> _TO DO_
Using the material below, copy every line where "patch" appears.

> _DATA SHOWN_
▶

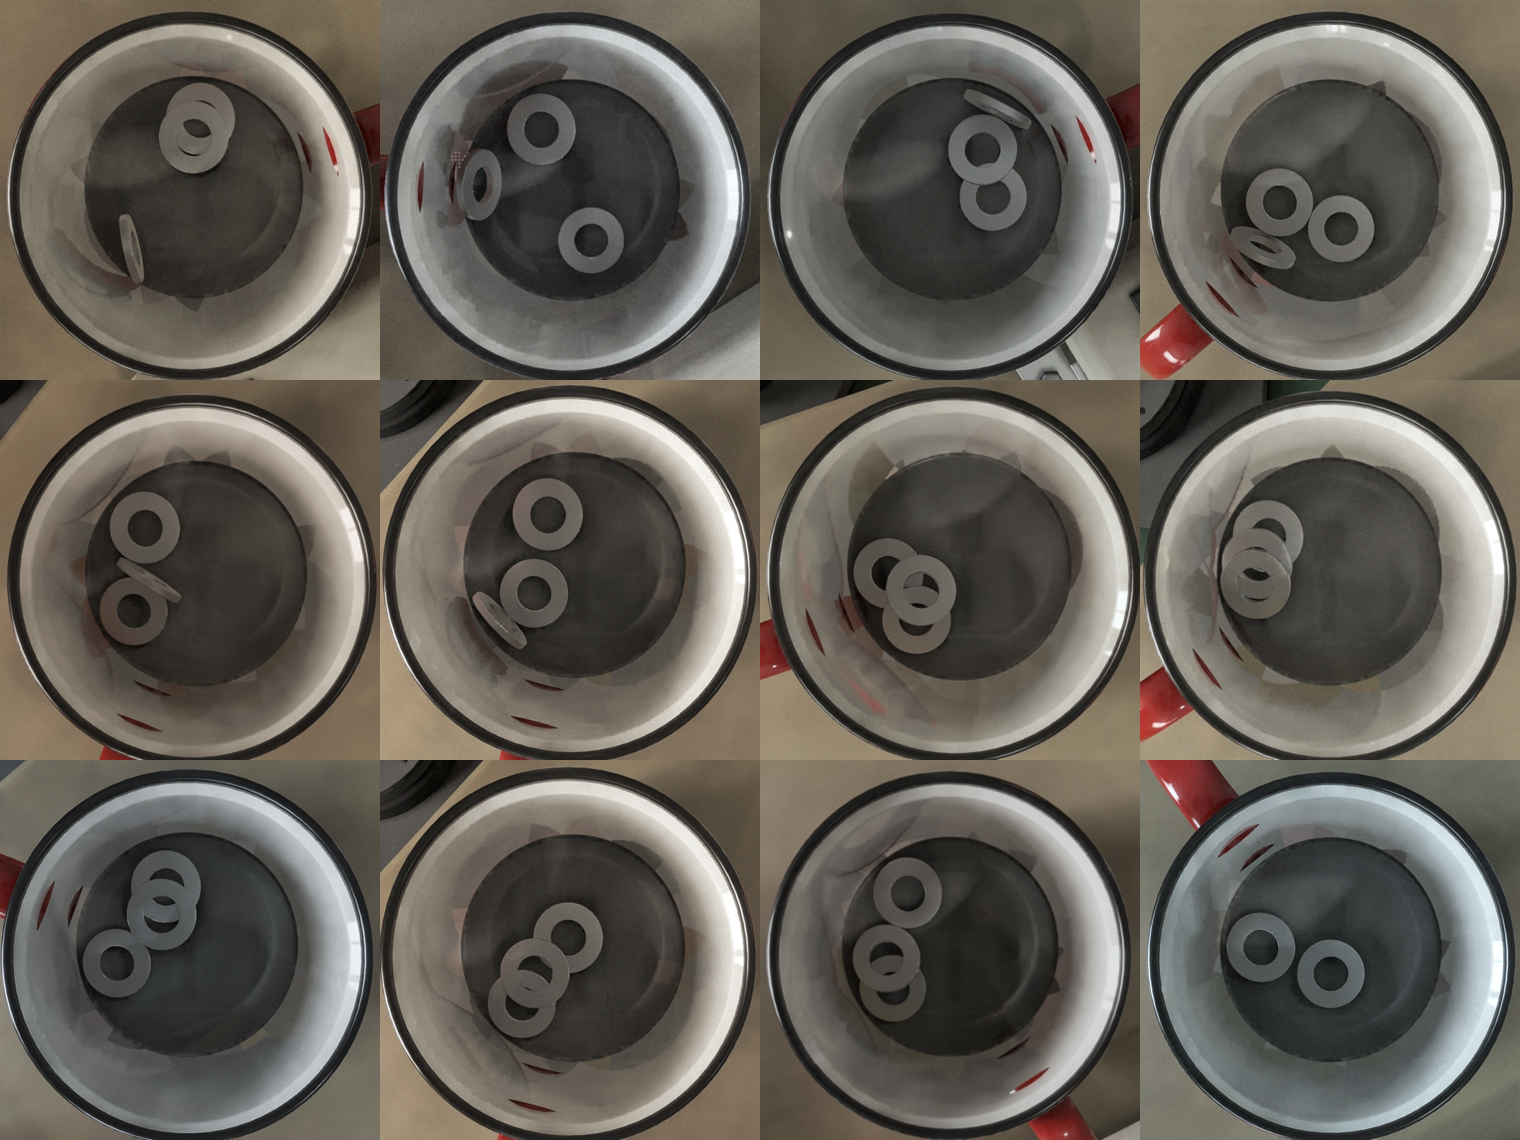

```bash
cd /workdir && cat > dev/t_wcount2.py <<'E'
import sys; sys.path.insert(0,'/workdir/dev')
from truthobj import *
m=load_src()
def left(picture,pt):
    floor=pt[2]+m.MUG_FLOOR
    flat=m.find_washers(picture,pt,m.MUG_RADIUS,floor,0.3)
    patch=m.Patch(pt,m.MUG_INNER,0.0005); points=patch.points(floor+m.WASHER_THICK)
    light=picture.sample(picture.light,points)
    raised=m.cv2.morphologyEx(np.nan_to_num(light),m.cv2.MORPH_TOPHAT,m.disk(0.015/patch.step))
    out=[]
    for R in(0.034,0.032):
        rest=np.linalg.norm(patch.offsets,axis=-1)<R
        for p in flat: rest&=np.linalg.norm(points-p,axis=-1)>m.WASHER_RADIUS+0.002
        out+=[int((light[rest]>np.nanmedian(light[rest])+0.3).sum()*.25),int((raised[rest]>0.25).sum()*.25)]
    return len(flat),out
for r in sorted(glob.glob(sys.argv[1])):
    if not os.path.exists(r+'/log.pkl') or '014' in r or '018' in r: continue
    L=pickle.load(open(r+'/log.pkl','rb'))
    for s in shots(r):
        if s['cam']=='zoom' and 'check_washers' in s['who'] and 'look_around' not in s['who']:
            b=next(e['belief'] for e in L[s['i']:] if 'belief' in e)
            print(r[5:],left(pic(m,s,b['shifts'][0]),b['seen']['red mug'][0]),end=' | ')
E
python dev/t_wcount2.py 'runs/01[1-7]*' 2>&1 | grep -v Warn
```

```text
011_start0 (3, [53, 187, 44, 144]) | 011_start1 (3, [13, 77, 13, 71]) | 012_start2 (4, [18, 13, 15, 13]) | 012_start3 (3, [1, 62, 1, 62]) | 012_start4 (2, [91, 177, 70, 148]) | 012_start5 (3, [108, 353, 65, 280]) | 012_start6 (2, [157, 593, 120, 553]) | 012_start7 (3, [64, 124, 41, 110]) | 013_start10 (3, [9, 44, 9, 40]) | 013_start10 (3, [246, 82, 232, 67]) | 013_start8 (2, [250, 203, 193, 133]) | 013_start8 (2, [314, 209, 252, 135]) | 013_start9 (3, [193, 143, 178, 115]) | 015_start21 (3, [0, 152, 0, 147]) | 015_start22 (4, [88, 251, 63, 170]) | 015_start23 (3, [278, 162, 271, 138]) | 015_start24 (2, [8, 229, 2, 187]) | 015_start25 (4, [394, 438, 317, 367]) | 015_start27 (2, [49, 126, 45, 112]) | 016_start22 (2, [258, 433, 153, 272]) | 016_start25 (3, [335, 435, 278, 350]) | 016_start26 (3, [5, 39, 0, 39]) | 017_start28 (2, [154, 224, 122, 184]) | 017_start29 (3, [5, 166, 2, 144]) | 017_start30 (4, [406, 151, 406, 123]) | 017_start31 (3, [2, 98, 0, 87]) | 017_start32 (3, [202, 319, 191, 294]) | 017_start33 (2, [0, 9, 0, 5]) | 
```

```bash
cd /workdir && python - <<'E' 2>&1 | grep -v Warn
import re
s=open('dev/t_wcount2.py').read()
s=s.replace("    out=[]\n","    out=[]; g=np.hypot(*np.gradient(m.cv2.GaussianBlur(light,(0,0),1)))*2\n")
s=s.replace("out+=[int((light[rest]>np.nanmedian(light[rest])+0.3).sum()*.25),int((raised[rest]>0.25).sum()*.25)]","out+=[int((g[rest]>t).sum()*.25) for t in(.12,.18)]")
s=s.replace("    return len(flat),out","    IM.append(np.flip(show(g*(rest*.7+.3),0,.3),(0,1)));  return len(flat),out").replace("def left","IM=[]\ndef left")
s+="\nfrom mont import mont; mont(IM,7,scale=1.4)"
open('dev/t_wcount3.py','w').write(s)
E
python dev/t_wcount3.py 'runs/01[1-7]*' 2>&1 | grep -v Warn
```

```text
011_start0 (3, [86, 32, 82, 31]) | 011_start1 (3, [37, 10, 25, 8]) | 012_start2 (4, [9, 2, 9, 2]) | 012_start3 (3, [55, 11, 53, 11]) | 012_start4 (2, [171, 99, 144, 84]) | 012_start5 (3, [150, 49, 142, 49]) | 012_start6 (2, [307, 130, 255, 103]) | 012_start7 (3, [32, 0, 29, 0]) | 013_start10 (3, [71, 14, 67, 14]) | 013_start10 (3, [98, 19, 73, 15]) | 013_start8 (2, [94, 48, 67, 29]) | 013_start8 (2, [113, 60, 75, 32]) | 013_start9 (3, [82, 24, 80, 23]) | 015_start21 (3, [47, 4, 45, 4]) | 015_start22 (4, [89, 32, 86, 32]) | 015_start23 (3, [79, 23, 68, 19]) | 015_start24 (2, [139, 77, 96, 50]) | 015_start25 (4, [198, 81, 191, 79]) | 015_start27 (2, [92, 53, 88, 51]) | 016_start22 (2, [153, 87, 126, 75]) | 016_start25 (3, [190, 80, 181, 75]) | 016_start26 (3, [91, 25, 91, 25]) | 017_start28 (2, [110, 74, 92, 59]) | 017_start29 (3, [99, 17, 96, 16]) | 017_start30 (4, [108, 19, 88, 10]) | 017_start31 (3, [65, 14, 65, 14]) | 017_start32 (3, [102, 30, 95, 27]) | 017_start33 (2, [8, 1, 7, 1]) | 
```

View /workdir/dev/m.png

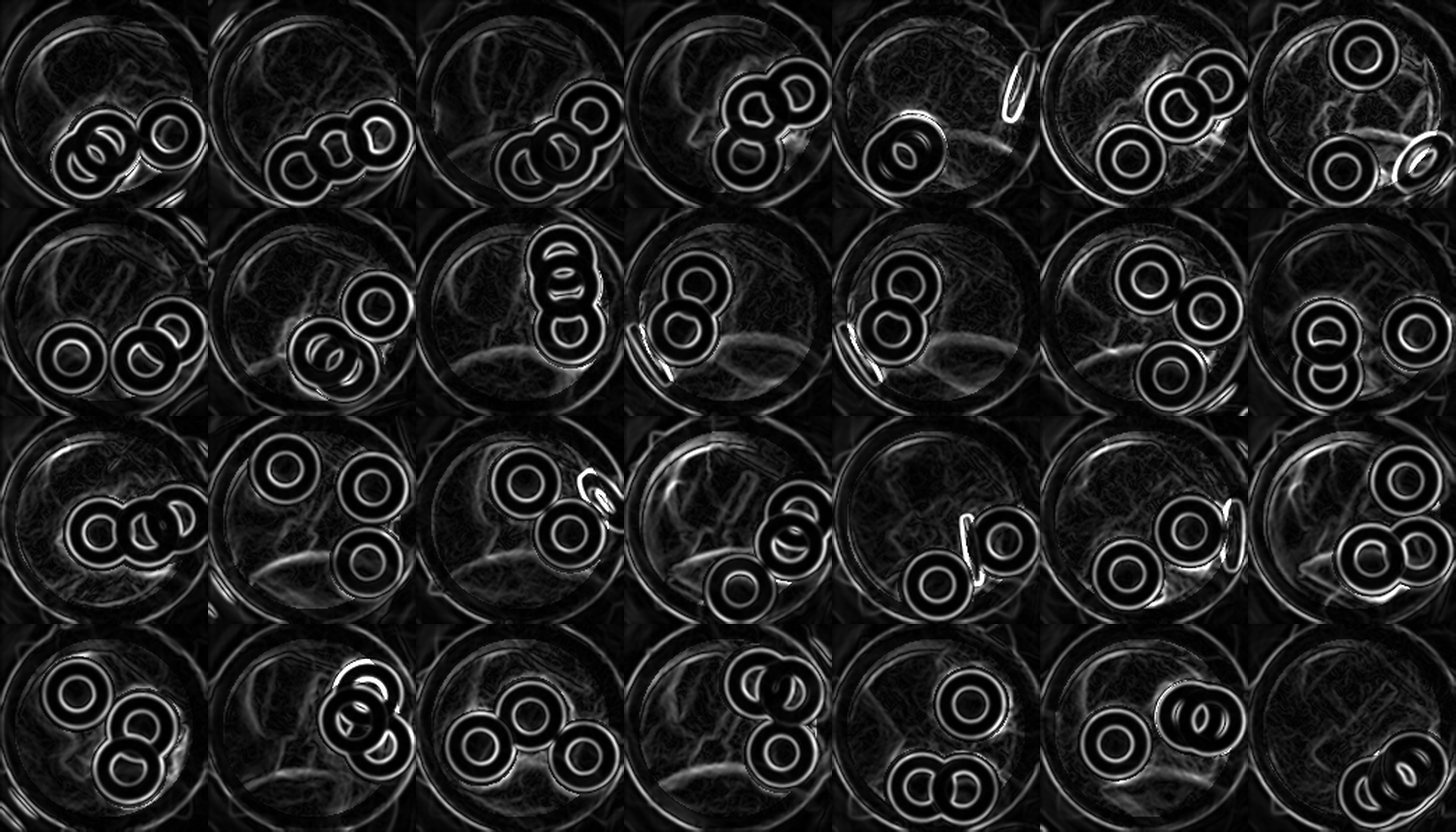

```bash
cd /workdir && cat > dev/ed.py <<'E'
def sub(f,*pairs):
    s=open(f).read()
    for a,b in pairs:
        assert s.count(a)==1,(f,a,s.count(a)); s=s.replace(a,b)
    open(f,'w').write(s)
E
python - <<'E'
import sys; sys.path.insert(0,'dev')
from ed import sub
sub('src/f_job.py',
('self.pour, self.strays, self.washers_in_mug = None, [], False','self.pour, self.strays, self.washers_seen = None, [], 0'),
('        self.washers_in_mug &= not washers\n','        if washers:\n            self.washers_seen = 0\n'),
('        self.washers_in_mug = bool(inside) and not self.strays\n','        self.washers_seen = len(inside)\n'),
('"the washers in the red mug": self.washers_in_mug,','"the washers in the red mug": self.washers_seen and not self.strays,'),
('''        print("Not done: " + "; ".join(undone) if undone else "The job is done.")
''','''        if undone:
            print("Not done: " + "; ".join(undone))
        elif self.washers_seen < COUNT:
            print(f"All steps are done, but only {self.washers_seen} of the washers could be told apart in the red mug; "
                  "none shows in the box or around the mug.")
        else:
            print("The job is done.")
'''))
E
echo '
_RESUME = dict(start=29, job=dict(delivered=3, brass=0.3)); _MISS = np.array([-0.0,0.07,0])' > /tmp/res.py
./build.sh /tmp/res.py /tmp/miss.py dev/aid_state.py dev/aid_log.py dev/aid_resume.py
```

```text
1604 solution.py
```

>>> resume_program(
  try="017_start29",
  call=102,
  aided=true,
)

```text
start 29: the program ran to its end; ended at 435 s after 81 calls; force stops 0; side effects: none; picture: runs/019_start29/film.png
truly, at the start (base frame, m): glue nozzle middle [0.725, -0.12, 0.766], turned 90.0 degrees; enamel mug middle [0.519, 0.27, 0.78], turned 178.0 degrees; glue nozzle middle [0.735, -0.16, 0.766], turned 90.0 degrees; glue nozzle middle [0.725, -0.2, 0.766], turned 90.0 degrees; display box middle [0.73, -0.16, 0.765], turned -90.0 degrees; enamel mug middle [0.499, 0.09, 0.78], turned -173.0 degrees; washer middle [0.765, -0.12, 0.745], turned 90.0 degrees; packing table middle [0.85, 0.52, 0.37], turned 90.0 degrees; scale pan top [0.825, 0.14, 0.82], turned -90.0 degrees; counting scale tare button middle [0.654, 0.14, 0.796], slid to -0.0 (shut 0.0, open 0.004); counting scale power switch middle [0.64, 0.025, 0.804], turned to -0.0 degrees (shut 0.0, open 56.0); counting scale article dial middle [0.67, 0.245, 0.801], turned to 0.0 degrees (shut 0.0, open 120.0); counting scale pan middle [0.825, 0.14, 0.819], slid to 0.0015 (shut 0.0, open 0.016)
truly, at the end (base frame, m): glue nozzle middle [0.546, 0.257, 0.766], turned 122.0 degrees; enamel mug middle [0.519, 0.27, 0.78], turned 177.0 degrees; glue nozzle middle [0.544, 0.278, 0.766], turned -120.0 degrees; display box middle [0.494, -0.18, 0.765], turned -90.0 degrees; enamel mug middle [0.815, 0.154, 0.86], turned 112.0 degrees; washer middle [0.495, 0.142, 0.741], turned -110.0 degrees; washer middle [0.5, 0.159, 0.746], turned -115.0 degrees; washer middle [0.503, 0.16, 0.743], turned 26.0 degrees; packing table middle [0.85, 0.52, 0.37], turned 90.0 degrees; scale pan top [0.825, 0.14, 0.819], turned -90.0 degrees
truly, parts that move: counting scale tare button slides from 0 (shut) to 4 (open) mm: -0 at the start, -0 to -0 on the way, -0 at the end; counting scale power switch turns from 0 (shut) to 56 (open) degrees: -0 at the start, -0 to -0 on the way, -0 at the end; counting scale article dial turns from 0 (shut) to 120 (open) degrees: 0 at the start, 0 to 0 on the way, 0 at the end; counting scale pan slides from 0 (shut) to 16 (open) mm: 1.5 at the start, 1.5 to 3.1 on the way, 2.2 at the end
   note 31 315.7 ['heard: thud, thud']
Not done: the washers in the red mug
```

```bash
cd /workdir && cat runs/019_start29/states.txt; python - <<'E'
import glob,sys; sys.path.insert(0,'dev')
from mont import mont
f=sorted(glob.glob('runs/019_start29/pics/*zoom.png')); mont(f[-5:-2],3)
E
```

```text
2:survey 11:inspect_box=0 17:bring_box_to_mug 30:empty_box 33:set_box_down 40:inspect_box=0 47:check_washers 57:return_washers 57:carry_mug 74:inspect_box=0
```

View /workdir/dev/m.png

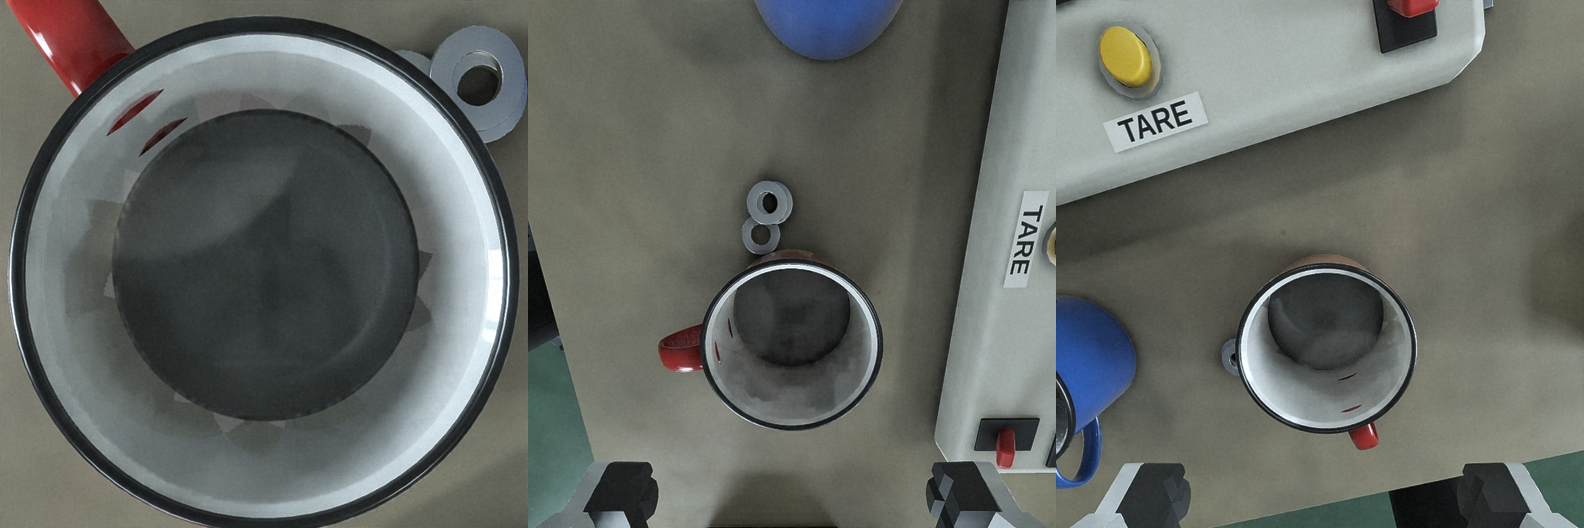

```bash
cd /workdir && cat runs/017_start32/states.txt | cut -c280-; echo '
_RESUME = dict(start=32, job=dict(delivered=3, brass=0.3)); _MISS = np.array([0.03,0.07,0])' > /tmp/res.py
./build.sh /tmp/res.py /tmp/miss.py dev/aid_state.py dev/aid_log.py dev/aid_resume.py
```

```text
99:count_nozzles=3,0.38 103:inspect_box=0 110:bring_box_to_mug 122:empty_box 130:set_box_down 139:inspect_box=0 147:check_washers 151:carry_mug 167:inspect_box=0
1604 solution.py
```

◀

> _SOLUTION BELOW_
    patch=m.Patch(pt,m.MUG_INNER,0.0005); points=patch.points(floor+m.WASHER_THICK)
    raised=m.cv2.morphologyEx(np.nan_to_num(light),m.cv2.MORPH_TOPHAT,m.disk(0.015/patch.step))
        rest=np.linalg.norm(patch.offsets,axis=-1)<R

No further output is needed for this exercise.